Anne DeLong remembers that "life was pretty normal around our house except that we left a lot of lights on." All of the boys learned to handle not being able to see in the dark. As the eldest, Nick was the pioneer. He was the first one, for example, to go to dances. Once he learned how to adjust to the dim lighting, he went to every dance and danced with all the girls. He joined the glee club and had one of the leads in the school play. "The boys constantly amaze us with the things they can do," say the Delongs.

Anne and John encouraged all of their sons to get an education. They explained that "we knew our boys were very smart and decided early on to let them show us what they could do." Today, Aaron is a high school junior and a potential national merit scholar. He is interested in the sciences, in designing more efficient cars and in helping the environment. Adam is majoring in clinical psychology at Bowling Green State University. Nathan is going to radiology school to be an X-ray technician. And Nick now lives in Austin, Texas, where he is an electrical engineer at Freescale Semiconductor.
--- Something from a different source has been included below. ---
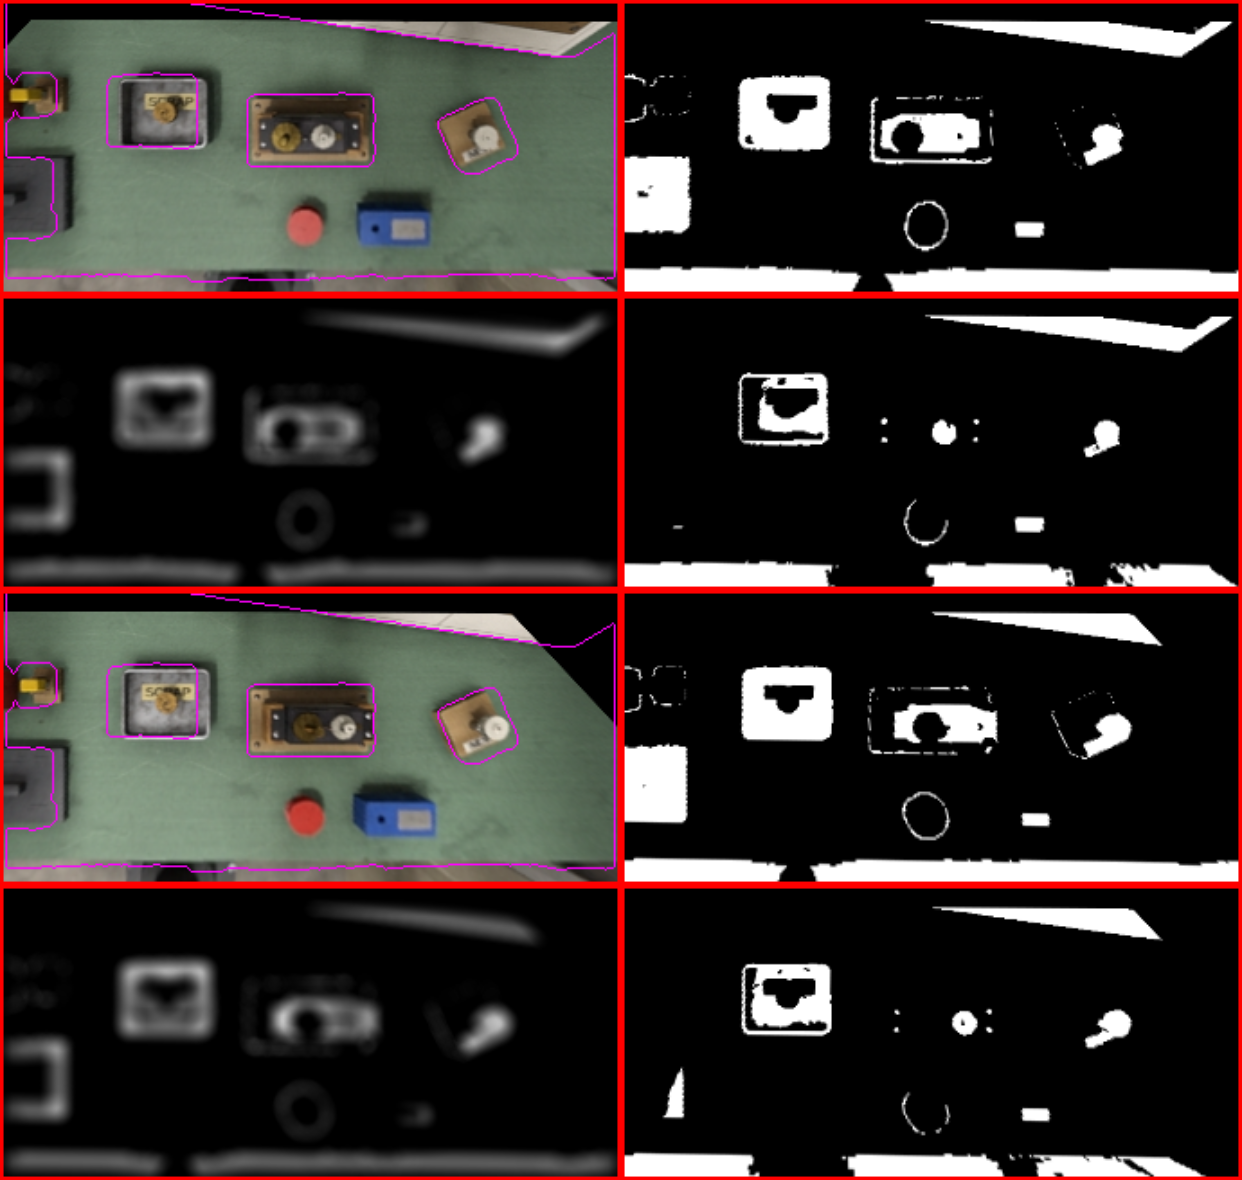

As Nick and Adam got older, their RP got worse and they were no longer able to drive a car. Fortunately their brother Nathan was there to help with driving. "He has always taken very good care of his brothers," says Anne.

According to the DeLongs, the most difficult thing about raising children with a blinding eye disease - and they have talked with other parents about this - is that when you have a child with RP, things can compound so quickly. Anything that goes wrong can make life so much more difficult. That is why having a family that works together is important.

The DeLongs are also proud of the way Adam and Aaron have stuck with the study at the Retina Foundation. Four years is a long time to be involved in a clinical trial and to have to keep taking the pills and coming back to Dallas for testing.

Researchers at the Retina Foundation greatly appreciate the participation of the DeLong brothers and of all the other patients who are involved in this Phase II clinical trial.